Data availability statement
The data sets generated during and/or analyzed during the current study are available from the corresponding author on reasonable request.
Transparency
Declaration of funding
Sponsorship for this study was provided by AstraZeneca (KS). The funder had no role in the study design, data collection and analysis. All authors had access to all of the results in this study and take complete responsibility for the integrity of the data and the accuracy of the data analysis.
Declaration of financial/other relationships
No potential conflict of interest was reported by C.S., Y.T., S.B., N.Y., W.U., L.L. or T.H. K.S. has disclosed that he has received a research grant from AstraZeneca. A peer reviewer on this manuscript discloses consulting for AstraZeneca. The remaining peer reviewers on this manuscript have no relevant financial or other relationships to disclose.
Author contributions
All named authors meet the International Committee of Medical Journal Editors (ICMJE) criteria for authorship for this article, take responsibility for the integrity of the work as a whole and have given their approval for this version to be published.
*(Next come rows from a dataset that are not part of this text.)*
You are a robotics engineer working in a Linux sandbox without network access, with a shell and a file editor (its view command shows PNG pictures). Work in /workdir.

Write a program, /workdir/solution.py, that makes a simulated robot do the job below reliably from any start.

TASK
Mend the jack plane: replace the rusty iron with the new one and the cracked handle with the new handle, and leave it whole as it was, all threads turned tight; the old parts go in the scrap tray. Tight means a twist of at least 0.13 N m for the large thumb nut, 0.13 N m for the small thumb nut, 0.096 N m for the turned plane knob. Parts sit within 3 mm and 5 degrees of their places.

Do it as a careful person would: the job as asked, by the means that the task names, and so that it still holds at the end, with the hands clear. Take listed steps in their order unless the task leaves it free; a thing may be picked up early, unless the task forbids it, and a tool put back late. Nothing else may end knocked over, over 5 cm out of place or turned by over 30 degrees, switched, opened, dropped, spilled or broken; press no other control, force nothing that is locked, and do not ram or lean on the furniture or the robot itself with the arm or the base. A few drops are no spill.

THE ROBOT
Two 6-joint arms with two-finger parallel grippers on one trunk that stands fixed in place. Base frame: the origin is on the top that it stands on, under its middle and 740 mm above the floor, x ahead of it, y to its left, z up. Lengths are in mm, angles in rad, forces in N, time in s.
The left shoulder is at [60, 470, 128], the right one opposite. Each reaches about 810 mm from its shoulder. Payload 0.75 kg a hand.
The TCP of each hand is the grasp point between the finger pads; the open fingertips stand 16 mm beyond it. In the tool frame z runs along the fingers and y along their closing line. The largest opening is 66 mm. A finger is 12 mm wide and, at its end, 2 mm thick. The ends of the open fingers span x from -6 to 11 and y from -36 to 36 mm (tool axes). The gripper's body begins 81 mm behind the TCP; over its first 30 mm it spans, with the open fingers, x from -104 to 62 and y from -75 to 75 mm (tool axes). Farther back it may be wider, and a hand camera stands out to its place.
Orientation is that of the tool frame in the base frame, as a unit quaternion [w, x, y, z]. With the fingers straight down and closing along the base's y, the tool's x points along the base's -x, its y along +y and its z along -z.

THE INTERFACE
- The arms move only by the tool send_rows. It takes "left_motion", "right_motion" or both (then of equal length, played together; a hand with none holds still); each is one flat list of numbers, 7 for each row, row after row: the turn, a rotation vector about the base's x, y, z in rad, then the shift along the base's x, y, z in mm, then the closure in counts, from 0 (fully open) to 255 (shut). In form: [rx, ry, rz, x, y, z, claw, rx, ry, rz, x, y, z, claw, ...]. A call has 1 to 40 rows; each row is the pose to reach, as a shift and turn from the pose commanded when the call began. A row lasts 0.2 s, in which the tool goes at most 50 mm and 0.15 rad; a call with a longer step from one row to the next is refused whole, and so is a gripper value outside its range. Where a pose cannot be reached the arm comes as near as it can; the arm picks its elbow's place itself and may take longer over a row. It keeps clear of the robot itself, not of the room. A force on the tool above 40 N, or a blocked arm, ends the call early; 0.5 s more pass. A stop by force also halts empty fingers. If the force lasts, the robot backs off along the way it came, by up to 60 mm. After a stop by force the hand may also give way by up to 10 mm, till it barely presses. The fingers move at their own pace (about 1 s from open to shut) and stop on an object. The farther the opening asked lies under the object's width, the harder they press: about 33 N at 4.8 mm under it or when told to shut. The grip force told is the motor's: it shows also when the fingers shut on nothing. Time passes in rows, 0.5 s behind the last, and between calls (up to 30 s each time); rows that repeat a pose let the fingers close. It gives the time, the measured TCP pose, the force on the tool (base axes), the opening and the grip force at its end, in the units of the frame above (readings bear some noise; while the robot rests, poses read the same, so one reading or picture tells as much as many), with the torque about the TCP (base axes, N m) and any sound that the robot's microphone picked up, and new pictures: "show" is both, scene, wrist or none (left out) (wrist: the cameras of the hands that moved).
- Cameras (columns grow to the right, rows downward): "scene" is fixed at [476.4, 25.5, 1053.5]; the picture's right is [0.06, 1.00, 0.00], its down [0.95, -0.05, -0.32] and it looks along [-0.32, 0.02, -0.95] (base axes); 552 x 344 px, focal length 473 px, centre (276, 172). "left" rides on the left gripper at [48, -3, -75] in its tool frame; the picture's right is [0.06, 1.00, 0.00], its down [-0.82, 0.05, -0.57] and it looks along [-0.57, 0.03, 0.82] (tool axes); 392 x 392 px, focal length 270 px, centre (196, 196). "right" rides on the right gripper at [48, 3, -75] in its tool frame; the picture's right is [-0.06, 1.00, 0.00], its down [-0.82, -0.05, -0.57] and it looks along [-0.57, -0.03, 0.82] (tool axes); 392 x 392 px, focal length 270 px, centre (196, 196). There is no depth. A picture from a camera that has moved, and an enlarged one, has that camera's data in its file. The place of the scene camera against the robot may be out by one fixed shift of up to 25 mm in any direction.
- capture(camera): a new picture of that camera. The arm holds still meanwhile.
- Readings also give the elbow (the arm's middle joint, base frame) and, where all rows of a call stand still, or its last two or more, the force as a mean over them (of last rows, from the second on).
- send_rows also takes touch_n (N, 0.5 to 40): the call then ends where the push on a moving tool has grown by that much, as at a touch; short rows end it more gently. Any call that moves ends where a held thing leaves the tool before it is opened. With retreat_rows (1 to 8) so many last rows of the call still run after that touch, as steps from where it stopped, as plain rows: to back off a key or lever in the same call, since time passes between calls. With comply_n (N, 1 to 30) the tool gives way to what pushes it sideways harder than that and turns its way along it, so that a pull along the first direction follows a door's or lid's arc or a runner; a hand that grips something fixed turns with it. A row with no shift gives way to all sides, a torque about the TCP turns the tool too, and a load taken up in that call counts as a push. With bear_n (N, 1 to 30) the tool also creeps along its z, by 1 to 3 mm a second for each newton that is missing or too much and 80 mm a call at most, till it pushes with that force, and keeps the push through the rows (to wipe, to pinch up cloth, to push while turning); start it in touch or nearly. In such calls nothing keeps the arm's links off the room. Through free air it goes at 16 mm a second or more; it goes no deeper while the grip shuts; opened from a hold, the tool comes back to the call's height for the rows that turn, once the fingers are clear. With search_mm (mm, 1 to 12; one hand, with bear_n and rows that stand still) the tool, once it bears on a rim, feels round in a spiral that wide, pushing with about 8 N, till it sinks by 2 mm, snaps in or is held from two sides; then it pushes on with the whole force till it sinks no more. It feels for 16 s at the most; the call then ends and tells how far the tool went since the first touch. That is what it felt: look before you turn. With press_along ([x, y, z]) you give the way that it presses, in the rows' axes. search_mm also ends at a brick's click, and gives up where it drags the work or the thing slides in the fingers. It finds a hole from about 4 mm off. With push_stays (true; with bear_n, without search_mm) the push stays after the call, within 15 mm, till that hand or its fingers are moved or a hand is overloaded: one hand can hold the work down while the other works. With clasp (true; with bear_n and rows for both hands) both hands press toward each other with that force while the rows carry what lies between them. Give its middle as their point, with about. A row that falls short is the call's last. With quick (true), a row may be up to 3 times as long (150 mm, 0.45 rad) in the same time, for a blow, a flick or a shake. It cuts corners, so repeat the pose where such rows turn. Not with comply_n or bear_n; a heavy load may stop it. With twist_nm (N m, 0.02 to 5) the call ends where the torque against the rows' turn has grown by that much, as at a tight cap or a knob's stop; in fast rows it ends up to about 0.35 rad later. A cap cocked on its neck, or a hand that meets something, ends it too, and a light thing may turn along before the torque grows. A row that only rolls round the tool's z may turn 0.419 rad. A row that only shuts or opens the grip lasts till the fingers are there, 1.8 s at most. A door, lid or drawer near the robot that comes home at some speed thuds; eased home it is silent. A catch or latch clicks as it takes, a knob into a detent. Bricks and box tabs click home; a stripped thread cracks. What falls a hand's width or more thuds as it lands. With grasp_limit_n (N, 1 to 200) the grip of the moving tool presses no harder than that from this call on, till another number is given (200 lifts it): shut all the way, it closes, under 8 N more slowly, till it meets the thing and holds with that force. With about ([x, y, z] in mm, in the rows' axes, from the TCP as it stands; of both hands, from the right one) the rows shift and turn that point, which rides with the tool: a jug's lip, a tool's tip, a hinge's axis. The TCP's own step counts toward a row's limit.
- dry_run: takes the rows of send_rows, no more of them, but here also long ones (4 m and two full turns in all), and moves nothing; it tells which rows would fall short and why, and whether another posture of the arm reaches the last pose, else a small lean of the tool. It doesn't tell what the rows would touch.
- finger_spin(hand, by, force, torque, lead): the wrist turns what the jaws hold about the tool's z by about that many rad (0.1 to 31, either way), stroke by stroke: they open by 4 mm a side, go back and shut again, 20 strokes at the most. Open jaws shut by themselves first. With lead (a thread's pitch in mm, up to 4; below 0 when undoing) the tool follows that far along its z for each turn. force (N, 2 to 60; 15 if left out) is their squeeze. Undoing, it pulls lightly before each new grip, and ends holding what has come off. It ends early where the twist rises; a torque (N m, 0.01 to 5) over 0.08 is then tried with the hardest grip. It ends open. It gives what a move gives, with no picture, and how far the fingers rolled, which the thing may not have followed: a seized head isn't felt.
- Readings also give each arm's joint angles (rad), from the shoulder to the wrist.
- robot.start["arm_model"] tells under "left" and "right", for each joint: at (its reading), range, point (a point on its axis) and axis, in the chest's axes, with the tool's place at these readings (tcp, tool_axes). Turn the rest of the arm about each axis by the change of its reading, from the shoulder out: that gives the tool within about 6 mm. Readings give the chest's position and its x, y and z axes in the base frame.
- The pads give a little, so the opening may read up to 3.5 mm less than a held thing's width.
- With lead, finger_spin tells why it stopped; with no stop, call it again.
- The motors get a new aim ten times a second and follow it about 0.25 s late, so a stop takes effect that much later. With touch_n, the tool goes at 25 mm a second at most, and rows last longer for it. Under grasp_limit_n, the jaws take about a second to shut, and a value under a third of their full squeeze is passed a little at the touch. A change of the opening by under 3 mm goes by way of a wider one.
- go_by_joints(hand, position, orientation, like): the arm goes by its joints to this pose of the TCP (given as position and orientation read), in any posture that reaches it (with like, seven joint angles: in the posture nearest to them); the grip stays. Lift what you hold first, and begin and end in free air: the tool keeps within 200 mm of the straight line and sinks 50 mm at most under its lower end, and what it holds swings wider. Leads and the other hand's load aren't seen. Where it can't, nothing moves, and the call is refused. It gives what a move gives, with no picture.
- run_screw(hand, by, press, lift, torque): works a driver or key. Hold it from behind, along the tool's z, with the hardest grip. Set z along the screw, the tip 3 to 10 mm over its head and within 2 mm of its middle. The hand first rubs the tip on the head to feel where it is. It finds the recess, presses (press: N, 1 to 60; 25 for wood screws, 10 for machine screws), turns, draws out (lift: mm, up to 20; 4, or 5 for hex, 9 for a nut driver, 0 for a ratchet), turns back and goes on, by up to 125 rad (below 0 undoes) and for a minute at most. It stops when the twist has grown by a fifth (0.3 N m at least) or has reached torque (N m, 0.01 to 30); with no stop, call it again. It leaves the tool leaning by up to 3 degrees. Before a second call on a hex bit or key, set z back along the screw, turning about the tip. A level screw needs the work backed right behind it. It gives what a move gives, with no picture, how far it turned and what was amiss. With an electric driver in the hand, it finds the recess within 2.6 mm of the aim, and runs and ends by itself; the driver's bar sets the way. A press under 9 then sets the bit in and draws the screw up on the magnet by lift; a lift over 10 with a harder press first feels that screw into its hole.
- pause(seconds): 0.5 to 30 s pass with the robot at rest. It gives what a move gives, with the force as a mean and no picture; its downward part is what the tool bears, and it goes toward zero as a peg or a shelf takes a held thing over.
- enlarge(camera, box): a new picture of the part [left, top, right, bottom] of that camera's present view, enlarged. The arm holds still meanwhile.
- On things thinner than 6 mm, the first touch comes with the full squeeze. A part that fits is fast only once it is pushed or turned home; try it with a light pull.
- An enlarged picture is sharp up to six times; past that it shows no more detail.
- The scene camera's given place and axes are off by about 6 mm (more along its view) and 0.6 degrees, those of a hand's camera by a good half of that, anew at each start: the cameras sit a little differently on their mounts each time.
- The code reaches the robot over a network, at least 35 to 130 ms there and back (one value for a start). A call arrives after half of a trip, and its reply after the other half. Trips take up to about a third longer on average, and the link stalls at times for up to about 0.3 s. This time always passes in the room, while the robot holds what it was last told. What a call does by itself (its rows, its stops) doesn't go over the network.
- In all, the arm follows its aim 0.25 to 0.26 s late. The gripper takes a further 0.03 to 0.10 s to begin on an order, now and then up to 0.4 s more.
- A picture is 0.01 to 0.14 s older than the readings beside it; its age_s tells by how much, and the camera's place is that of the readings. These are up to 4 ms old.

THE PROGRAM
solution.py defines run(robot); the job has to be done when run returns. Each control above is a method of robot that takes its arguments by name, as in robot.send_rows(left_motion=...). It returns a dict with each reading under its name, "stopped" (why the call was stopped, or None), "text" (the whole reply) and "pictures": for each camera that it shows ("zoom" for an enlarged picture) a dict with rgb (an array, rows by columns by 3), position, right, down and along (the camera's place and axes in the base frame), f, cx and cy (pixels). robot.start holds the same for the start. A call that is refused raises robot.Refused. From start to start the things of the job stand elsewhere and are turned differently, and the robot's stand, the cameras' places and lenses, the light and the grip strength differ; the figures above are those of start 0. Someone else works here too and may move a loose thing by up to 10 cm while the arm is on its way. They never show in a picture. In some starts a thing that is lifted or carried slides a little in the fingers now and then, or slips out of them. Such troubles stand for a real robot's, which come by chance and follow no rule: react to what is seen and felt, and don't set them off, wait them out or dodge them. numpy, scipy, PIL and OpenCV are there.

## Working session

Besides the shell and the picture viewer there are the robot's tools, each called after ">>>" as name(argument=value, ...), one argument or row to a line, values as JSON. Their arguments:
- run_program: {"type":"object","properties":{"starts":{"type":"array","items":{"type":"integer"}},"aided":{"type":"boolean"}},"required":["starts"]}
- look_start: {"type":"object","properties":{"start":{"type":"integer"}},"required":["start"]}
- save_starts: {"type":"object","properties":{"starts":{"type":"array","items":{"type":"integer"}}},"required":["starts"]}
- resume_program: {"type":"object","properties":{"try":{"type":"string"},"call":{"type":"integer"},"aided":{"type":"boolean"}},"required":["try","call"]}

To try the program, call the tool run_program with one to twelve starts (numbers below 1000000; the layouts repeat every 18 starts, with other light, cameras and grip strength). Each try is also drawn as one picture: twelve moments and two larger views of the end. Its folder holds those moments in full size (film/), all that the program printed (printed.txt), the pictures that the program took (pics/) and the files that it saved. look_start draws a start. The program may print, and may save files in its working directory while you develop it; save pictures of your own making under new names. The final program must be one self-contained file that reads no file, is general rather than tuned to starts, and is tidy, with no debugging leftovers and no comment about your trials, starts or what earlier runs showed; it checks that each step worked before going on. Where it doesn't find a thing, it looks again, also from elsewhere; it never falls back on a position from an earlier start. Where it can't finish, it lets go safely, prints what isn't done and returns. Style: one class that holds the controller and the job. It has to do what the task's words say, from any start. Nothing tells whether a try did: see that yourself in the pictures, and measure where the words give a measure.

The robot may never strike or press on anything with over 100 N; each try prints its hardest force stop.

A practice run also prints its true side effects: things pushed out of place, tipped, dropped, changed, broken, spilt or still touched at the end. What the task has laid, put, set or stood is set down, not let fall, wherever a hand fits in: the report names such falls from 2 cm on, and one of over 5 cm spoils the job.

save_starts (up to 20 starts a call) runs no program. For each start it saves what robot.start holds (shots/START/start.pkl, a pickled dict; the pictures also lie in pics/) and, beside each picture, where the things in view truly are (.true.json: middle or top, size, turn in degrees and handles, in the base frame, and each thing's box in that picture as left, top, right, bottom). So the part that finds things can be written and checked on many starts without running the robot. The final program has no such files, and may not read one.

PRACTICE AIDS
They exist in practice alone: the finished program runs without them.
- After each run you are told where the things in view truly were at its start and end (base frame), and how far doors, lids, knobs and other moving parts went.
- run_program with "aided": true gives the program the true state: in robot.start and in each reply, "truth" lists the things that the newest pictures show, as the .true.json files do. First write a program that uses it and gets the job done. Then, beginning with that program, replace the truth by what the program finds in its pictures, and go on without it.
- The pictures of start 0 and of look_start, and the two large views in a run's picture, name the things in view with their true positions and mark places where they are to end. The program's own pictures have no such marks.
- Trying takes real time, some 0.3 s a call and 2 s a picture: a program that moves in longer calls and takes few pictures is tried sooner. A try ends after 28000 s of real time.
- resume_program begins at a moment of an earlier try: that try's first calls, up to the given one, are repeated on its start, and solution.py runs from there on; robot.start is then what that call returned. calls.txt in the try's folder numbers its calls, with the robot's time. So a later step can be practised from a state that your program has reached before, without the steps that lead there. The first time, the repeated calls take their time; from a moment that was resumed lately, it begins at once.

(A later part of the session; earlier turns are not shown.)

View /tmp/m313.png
Author contributions were as follows: design: C.S., Y.T. and S.B.; data collection: C.S., Y.T., S.B., N.Y., W.U., L.L. and T.H.; analysis and manuscript writing: C.S., Y.T., S.B. and K.S. All authors reviewed and approved the final manuscript.
Acknowledgements
We thank Jane Charbonneau DVM from Edanz Group (www.edanzediting.com/ac) for editing a draft of this manuscript.
Previous presentation
Part of this manuscript was presented as a poster presentation (abstract) at the International Diabetes Federation Congress 2019; 2019 Dec 2–6; Busan, South Korea.
Compliance with ethics guidelines
The study was approved by the Ethical Committee from each participating medical center. The study was conducted in accordance with the principles of the Declaration of Helsinki and Good Clinical Practice guidelines. As the study only used existing data in the databases, written informed consent was not required. Clinical trial registration was not required for this study because it was not a prospective study and did not involve any intervention.